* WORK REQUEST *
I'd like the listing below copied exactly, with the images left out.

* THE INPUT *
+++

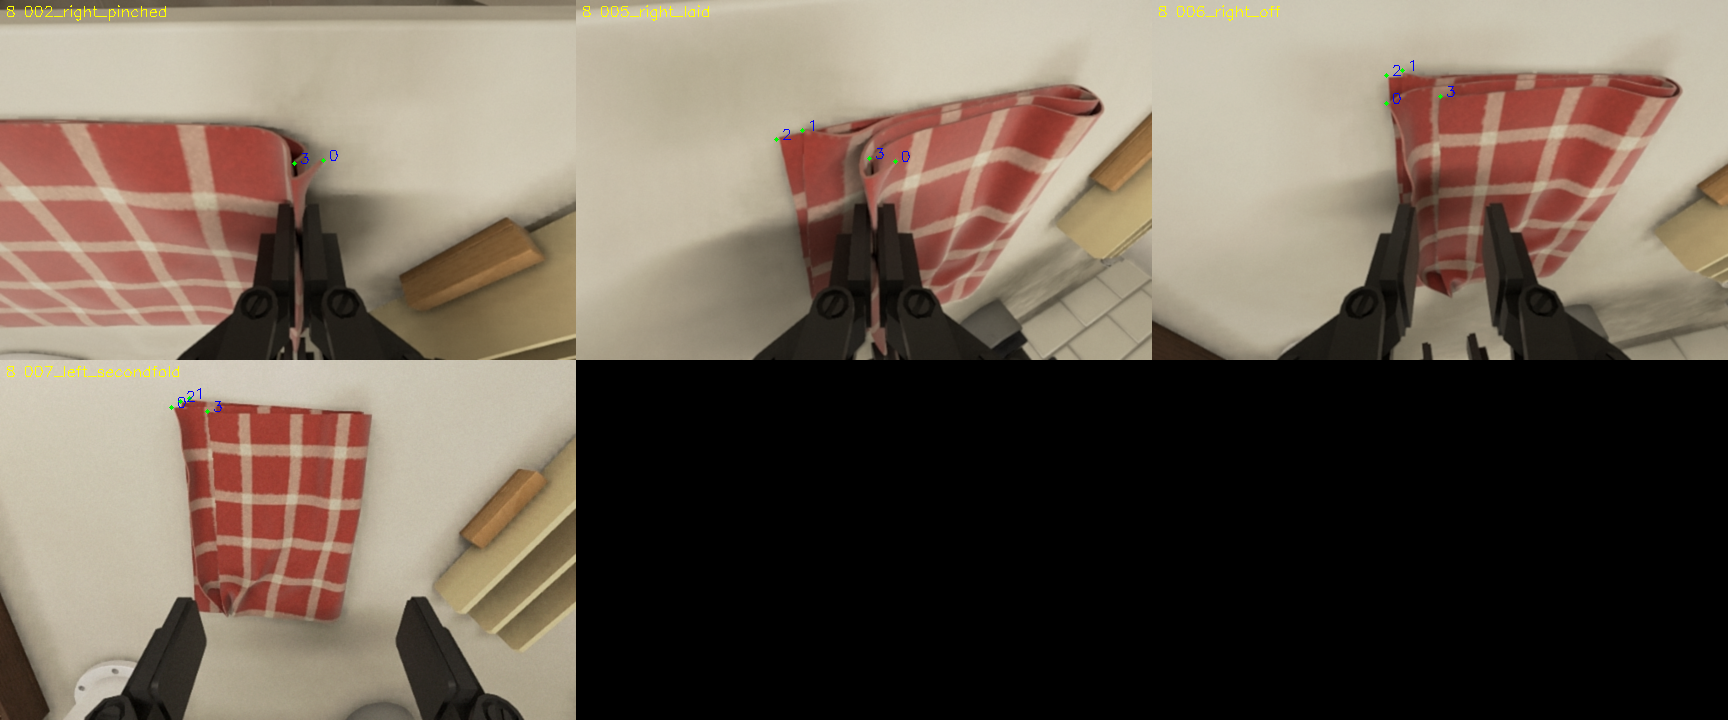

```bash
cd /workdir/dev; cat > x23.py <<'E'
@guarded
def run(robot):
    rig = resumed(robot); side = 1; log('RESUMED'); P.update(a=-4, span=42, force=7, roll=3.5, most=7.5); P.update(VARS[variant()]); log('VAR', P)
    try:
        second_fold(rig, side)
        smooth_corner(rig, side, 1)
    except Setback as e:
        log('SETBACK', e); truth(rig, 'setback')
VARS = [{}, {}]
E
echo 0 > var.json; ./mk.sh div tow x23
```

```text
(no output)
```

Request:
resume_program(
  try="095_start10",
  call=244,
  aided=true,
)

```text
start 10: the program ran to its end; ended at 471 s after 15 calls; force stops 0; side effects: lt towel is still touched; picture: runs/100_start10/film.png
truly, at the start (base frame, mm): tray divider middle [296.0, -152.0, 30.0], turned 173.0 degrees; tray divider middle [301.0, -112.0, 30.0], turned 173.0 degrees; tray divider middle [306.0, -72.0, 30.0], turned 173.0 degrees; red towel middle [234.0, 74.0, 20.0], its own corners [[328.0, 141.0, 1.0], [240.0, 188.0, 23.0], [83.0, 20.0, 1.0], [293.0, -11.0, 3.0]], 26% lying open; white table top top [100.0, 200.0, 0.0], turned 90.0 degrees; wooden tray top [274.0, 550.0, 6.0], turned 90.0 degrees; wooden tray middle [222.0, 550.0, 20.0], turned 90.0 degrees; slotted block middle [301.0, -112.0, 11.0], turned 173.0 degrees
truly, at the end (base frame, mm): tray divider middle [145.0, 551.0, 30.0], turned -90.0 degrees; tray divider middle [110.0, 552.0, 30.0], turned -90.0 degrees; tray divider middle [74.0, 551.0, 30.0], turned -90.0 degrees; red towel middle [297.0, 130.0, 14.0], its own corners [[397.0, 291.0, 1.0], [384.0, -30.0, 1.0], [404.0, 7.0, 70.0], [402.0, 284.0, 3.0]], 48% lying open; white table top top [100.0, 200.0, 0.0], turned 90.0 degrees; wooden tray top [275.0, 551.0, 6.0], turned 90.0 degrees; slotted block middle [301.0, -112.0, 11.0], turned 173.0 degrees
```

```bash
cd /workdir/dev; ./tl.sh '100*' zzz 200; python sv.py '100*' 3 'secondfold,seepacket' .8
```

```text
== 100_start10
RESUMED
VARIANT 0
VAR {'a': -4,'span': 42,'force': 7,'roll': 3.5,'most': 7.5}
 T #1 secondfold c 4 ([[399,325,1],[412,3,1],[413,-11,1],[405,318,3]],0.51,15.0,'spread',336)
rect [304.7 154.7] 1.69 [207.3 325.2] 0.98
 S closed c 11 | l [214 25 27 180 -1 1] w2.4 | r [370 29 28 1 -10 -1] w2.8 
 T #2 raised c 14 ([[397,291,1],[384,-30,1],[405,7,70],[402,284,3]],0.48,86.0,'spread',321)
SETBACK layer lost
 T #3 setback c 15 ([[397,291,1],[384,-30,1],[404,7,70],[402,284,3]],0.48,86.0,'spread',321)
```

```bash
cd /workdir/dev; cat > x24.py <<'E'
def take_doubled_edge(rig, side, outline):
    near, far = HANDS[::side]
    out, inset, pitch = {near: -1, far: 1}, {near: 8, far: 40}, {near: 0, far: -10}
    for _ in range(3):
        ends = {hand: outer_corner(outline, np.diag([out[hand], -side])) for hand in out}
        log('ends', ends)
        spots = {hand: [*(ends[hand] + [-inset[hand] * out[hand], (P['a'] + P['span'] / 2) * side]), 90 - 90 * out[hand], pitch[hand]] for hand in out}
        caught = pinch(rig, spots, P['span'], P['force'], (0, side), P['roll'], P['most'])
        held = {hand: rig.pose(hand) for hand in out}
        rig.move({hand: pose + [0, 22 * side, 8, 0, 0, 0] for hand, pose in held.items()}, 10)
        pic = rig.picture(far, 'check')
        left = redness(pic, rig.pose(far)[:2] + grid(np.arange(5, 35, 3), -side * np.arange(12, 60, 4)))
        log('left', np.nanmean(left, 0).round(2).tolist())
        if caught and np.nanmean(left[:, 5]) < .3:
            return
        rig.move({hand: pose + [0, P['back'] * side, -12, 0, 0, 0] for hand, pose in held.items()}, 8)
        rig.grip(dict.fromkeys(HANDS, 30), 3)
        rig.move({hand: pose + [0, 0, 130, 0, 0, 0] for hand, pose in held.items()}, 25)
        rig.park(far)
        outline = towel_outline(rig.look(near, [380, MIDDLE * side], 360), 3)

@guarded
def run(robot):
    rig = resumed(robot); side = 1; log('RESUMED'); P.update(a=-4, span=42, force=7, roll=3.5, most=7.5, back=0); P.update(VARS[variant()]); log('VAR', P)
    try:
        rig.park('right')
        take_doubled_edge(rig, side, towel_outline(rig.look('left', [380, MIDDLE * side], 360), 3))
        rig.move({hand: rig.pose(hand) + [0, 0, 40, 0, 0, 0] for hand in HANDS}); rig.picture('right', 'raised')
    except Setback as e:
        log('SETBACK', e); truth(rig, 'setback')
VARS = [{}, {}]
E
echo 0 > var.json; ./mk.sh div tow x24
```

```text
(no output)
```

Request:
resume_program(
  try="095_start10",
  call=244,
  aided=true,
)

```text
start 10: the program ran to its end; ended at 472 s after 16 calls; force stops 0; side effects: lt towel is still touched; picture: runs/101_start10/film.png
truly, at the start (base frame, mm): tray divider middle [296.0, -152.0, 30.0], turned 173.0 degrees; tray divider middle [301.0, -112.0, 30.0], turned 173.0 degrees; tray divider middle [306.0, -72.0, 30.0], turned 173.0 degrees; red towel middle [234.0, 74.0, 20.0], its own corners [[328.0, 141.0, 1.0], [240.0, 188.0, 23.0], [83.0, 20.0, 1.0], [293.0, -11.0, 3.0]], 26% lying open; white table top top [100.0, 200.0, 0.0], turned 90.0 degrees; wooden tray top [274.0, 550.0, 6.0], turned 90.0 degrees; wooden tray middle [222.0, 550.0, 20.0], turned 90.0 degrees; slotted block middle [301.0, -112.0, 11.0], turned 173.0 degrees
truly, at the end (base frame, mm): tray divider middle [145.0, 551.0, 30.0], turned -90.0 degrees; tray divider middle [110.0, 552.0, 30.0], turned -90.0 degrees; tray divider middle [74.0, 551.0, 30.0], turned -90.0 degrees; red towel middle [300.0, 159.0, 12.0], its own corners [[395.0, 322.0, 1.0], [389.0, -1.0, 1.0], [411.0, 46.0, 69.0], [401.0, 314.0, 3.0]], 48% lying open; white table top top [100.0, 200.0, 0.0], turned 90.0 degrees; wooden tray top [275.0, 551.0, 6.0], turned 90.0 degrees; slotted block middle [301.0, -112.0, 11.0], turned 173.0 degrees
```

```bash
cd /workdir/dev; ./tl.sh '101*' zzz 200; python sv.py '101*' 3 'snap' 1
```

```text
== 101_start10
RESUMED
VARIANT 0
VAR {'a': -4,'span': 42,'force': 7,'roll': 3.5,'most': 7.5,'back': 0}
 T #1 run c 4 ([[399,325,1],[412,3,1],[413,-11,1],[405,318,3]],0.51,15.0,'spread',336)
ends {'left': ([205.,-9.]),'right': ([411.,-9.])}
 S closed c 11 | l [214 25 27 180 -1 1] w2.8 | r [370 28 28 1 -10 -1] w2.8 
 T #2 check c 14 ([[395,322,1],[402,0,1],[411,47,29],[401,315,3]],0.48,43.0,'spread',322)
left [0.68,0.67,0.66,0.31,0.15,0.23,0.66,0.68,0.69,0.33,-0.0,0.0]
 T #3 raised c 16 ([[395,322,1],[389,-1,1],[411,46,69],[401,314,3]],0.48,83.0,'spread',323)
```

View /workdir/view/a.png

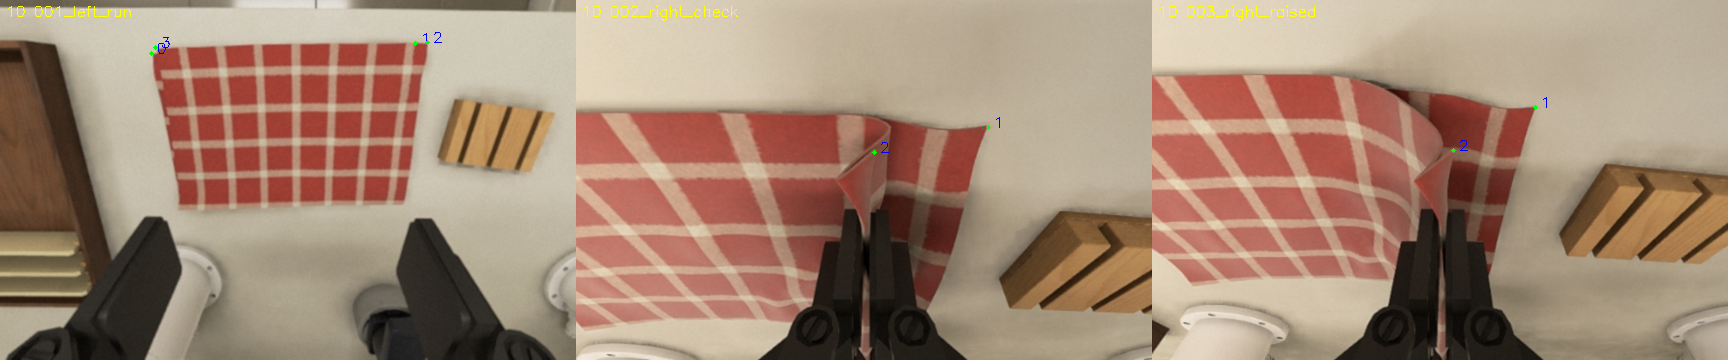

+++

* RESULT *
```bash
cd /workdir/dev; cat > x23.py <<'E'
@guarded
def run(robot):
    rig = resumed(robot); side = 1; log('RESUMED'); P.update(a=-4, span=42, force=7, roll=3.5, most=7.5); P.update(VARS[variant()]); log('VAR', P)
    try:
        second_fold(rig, side)
        smooth_corner(rig, side, 1)
    except Setback as e:
        log('SETBACK', e); truth(rig, 'setback')
VARS = [{}, {}]
E
echo 0 > var.json; ./mk.sh div tow x23
```

```text
(no output)
```

Request:
resume_program(
  try="095_start10",
  call=244,
  aided=true,
)

```text
start 10: the program ran to its end; ended at 471 s after 15 calls; force stops 0; side effects: lt towel is still touched; picture: runs/100_start10/film.png
truly, at the start (base frame, mm): tray divider middle [296.0, -152.0, 30.0], turned 173.0 degrees; tray divider middle [301.0, -112.0, 30.0], turned 173.0 degrees; tray divider middle [306.0, -72.0, 30.0], turned 173.0 degrees; red towel middle [234.0, 74.0, 20.0], its own corners [[328.0, 141.0, 1.0], [240.0, 188.0, 23.0], [83.0, 20.0, 1.0], [293.0, -11.0, 3.0]], 26% lying open; white table top top [100.0, 200.0, 0.0], turned 90.0 degrees; wooden tray top [274.0, 550.0, 6.0], turned 90.0 degrees; wooden tray middle [222.0, 550.0, 20.0], turned 90.0 degrees; slotted block middle [301.0, -112.0, 11.0], turned 173.0 degrees
truly, at the end (base frame, mm): tray divider middle [145.0, 551.0, 30.0], turned -90.0 degrees; tray divider middle [110.0, 552.0, 30.0], turned -90.0 degrees; tray divider middle [74.0, 551.0, 30.0], turned -90.0 degrees; red towel middle [297.0, 130.0, 14.0], its own corners [[397.0, 291.0, 1.0], [384.0, -30.0, 1.0], [404.0, 7.0, 70.0], [402.0, 284.0, 3.0]], 48% lying open; white table top top [100.0, 200.0, 0.0], turned 90.0 degrees; wooden tray top [275.0, 551.0, 6.0], turned 90.0 degrees; slotted block middle [301.0, -112.0, 11.0], turned 173.0 degrees
```

```bash
cd /workdir/dev; ./tl.sh '100*' zzz 200; python sv.py '100*' 3 'secondfold,seepacket' .8
```

```text
== 100_start10
RESUMED
VARIANT 0
VAR {'a': -4,'span': 42,'force': 7,'roll': 3.5,'most': 7.5}
 T #1 secondfold c 4 ([[399,325,1],[412,3,1],[413,-11,1],[405,318,3]],0.51,15.0,'spread',336)
rect [304.7 154.7] 1.69 [207.3 325.2] 0.98
 S closed c 11 | l [214 25 27 180 -1 1] w2.4 | r [370 29 28 1 -10 -1] w2.8 
 T #2 raised c 14 ([[397,291,1],[384,-30,1],[405,7,70],[402,284,3]],0.48,86.0,'spread',321)
SETBACK layer lost
 T #3 setback c 15 ([[397,291,1],[384,-30,1],[404,7,70],[402,284,3]],0.48,86.0,'spread',321)
```

```bash
cd /workdir/dev; cat > x24.py <<'E'
def take_doubled_edge(rig, side, outline):
    near, far = HANDS[::side]
    out, inset, pitch = {near: -1, far: 1}, {near: 8, far: 40}, {near: 0, far: -10}
    for _ in range(3):
        ends = {hand: outer_corner(outline, np.diag([out[hand], -side])) for hand in out}
        log('ends', ends)
        spots = {hand: [*(ends[hand] + [-inset[hand] * out[hand], (P['a'] + P['span'] / 2) * side]), 90 - 90 * out[hand], pitch[hand]] for hand in out}
        caught = pinch(rig, spots, P['span'], P['force'], (0, side), P['roll'], P['most'])
        held = {hand: rig.pose(hand) for hand in out}
        rig.move({hand: pose + [0, 22 * side, 8, 0, 0, 0] for hand, pose in held.items()}, 10)
        pic = rig.picture(far, 'check')
        left = redness(pic, rig.pose(far)[:2] + grid(np.arange(5, 35, 3), -side * np.arange(12, 60, 4)))
        log('left', np.nanmean(left, 0).round(2).tolist())
        if caught and np.nanmean(left[:, 5]) < .3:
            return
        rig.move({hand: pose + [0, P['back'] * side, -12, 0, 0, 0] for hand, pose in held.items()}, 8)
        rig.grip(dict.fromkeys(HANDS, 30), 3)
        rig.move({hand: pose + [0, 0, 130, 0, 0, 0] for hand, pose in held.items()}, 25)
        rig.park(far)
        outline = towel_outline(rig.look(near, [380, MIDDLE * side], 360), 3)

@guarded
def run(robot):
    rig = resumed(robot); side = 1; log('RESUMED'); P.update(a=-4, span=42, force=7, roll=3.5, most=7.5, back=0); P.update(VARS[variant()]); log('VAR', P)
    try:
        rig.park('right')
        take_doubled_edge(rig, side, towel_outline(rig.look('left', [380, MIDDLE * side], 360), 3))
        rig.move({hand: rig.pose(hand) + [0, 0, 40, 0, 0, 0] for hand in HANDS}); rig.picture('right', 'raised')
    except Setback as e:
        log('SETBACK', e); truth(rig, 'setback')
VARS = [{}, {}]
E
echo 0 > var.json; ./mk.sh div tow x24
```

```text
(no output)
```

Request:
resume_program(
  try="095_start10",
  call=244,
  aided=true,
)

```text
start 10: the program ran to its end; ended at 472 s after 16 calls; force stops 0; side effects: lt towel is still touched; picture: runs/101_start10/film.png
truly, at the start (base frame, mm): tray divider middle [296.0, -152.0, 30.0], turned 173.0 degrees; tray divider middle [301.0, -112.0, 30.0], turned 173.0 degrees; tray divider middle [306.0, -72.0, 30.0], turned 173.0 degrees; red towel middle [234.0, 74.0, 20.0], its own corners [[328.0, 141.0, 1.0], [240.0, 188.0, 23.0], [83.0, 20.0, 1.0], [293.0, -11.0, 3.0]], 26% lying open; white table top top [100.0, 200.0, 0.0], turned 90.0 degrees; wooden tray top [274.0, 550.0, 6.0], turned 90.0 degrees; wooden tray middle [222.0, 550.0, 20.0], turned 90.0 degrees; slotted block middle [301.0, -112.0, 11.0], turned 173.0 degrees
truly, at the end (base frame, mm): tray divider middle [145.0, 551.0, 30.0], turned -90.0 degrees; tray divider middle [110.0, 552.0, 30.0], turned -90.0 degrees; tray divider middle [74.0, 551.0, 30.0], turned -90.0 degrees; red towel middle [300.0, 159.0, 12.0], its own corners [[395.0, 322.0, 1.0], [389.0, -1.0, 1.0], [411.0, 46.0, 69.0], [401.0, 314.0, 3.0]], 48% lying open; white table top top [100.0, 200.0, 0.0], turned 90.0 degrees; wooden tray top [275.0, 551.0, 6.0], turned 90.0 degrees; slotted block middle [301.0, -112.0, 11.0], turned 173.0 degrees
```

```bash
cd /workdir/dev; ./tl.sh '101*' zzz 200; python sv.py '101*' 3 'snap' 1
```

```text
== 101_start10
RESUMED
VARIANT 0
VAR {'a': -4,'span': 42,'force': 7,'roll': 3.5,'most': 7.5,'back': 0}
 T #1 run c 4 ([[399,325,1],[412,3,1],[413,-11,1],[405,318,3]],0.51,15.0,'spread',336)
ends {'left': ([205.,-9.]),'right': ([411.,-9.])}
 S closed c 11 | l [214 25 27 180 -1 1] w2.8 | r [370 28 28 1 -10 -1] w2.8 
 T #2 check c 14 ([[395,322,1],[402,0,1],[411,47,29],[401,315,3]],0.48,43.0,'spread',322)
left [0.68,0.67,0.66,0.31,0.15,0.23,0.66,0.68,0.69,0.33,-0.0,0.0]
 T #3 raised c 16 ([[395,322,1],[389,-1,1],[411,46,69],[401,314,3]],0.48,83.0,'spread',323)
```

View /workdir/view/a.png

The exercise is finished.